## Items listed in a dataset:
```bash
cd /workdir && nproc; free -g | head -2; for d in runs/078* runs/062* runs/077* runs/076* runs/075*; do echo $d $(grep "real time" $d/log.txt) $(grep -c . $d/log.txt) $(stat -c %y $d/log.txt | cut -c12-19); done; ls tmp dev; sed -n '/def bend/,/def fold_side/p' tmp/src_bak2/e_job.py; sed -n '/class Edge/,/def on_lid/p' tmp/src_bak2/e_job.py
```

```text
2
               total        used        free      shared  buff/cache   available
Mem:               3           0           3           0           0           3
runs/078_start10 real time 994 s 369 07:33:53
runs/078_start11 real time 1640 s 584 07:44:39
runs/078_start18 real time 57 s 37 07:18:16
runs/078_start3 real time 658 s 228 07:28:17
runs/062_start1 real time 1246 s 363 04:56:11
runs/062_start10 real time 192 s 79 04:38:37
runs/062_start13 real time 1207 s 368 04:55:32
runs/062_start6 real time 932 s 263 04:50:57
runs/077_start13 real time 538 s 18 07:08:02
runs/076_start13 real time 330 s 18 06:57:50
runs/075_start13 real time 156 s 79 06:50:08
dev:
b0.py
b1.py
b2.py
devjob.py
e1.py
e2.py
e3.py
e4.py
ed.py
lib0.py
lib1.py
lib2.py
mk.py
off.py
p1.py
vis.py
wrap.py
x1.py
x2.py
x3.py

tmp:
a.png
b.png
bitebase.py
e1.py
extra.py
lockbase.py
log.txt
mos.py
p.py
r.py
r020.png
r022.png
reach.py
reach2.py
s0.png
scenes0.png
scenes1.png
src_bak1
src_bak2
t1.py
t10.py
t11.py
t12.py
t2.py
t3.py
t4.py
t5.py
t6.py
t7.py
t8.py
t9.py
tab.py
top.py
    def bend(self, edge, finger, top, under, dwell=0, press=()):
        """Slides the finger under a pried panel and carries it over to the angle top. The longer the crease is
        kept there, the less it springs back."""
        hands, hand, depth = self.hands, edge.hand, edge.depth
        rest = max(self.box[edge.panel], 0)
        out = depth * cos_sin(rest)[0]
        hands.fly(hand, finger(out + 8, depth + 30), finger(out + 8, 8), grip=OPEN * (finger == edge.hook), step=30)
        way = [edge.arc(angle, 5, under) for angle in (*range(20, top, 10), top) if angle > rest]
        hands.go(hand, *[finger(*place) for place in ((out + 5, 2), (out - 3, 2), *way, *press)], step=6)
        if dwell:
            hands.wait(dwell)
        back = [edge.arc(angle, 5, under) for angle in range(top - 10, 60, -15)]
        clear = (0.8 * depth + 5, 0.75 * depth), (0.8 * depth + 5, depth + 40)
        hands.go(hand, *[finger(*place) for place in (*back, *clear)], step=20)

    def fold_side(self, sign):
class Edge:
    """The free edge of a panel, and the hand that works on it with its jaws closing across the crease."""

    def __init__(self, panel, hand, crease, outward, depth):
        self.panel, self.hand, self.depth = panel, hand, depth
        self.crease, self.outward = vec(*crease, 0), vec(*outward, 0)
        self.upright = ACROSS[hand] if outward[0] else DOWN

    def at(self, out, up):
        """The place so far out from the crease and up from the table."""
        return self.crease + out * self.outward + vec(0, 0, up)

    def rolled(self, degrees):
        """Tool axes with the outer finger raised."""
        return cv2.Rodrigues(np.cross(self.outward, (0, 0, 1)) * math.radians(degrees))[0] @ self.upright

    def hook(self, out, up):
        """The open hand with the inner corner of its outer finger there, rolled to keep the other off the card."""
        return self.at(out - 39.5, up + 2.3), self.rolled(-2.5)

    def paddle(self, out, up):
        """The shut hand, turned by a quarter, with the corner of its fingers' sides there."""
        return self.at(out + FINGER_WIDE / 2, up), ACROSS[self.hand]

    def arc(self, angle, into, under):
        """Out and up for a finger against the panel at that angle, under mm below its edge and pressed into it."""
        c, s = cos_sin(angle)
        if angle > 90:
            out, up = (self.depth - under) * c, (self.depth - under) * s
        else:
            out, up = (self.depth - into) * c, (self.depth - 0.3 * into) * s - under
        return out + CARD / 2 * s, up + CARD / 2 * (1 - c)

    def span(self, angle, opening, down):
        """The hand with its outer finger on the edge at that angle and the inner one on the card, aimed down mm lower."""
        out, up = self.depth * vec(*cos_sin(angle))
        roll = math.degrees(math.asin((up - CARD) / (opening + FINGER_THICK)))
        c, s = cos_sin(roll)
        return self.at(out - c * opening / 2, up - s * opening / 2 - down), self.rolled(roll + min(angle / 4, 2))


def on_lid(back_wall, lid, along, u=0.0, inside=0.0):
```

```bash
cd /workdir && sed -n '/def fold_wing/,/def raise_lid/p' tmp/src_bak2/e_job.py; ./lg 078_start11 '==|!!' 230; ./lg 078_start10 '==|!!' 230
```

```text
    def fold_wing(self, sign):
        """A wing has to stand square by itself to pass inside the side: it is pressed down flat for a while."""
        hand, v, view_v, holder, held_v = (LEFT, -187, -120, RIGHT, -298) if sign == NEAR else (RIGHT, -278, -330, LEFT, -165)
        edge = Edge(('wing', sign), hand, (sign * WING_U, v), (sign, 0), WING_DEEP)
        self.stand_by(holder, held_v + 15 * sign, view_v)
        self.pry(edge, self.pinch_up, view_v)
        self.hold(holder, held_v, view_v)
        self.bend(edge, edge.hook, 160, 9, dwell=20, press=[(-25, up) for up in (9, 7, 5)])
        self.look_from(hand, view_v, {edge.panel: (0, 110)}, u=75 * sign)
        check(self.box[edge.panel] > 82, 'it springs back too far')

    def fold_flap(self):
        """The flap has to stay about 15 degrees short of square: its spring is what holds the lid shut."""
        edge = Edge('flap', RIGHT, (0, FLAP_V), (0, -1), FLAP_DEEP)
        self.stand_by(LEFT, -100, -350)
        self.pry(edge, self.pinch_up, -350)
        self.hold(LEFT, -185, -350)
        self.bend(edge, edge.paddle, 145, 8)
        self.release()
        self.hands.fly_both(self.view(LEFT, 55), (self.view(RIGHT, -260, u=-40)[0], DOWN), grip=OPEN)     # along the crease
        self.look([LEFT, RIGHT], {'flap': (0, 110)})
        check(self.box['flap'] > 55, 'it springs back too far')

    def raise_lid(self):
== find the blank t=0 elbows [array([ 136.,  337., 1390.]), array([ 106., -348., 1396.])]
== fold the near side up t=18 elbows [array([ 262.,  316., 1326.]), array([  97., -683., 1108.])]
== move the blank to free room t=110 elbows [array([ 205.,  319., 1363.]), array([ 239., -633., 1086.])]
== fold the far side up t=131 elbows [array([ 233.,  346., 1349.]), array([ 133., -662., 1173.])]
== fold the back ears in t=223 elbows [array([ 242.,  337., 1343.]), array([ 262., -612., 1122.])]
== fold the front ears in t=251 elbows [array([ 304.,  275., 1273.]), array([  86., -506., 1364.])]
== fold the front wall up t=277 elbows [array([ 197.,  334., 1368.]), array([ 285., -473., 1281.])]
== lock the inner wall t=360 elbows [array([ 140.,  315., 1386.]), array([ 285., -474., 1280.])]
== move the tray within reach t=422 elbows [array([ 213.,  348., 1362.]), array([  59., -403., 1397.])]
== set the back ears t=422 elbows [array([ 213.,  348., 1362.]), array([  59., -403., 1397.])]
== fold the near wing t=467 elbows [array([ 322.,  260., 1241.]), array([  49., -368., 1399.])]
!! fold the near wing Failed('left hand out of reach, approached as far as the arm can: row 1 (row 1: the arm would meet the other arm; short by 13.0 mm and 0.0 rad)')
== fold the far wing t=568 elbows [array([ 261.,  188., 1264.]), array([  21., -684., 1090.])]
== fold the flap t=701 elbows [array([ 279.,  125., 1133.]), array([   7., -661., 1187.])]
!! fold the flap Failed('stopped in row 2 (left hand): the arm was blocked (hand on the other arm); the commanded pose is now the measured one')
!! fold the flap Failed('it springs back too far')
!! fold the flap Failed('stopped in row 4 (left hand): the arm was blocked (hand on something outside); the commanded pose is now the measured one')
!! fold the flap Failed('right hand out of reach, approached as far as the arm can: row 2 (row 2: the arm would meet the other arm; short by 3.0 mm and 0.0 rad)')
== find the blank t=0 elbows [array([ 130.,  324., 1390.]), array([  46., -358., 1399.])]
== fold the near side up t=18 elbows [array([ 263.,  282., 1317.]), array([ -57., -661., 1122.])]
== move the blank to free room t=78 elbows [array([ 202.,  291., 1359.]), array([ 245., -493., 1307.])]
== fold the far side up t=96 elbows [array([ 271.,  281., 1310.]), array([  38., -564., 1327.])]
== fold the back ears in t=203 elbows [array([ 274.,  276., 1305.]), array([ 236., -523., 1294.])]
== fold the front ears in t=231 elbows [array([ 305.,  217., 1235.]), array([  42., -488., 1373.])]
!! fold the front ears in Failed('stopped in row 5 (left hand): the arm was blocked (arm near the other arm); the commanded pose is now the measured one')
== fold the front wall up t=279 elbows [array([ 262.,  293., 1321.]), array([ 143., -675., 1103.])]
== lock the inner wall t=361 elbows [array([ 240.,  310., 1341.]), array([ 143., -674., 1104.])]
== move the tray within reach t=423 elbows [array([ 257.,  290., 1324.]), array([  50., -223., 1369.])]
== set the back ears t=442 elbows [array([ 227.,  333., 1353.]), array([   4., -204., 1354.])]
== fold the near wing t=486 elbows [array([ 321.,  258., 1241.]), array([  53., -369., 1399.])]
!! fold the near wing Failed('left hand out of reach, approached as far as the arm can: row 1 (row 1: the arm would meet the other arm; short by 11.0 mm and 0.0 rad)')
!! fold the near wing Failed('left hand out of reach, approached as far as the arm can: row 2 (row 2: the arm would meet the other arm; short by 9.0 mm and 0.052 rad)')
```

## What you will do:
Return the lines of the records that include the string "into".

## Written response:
    def arc(self, angle, into, under):
        """Out and up for a finger against the panel at that angle, under mm below its edge and pressed into it."""
            out, up = (self.depth - into) * c, (self.depth - 0.3 * into) * s - under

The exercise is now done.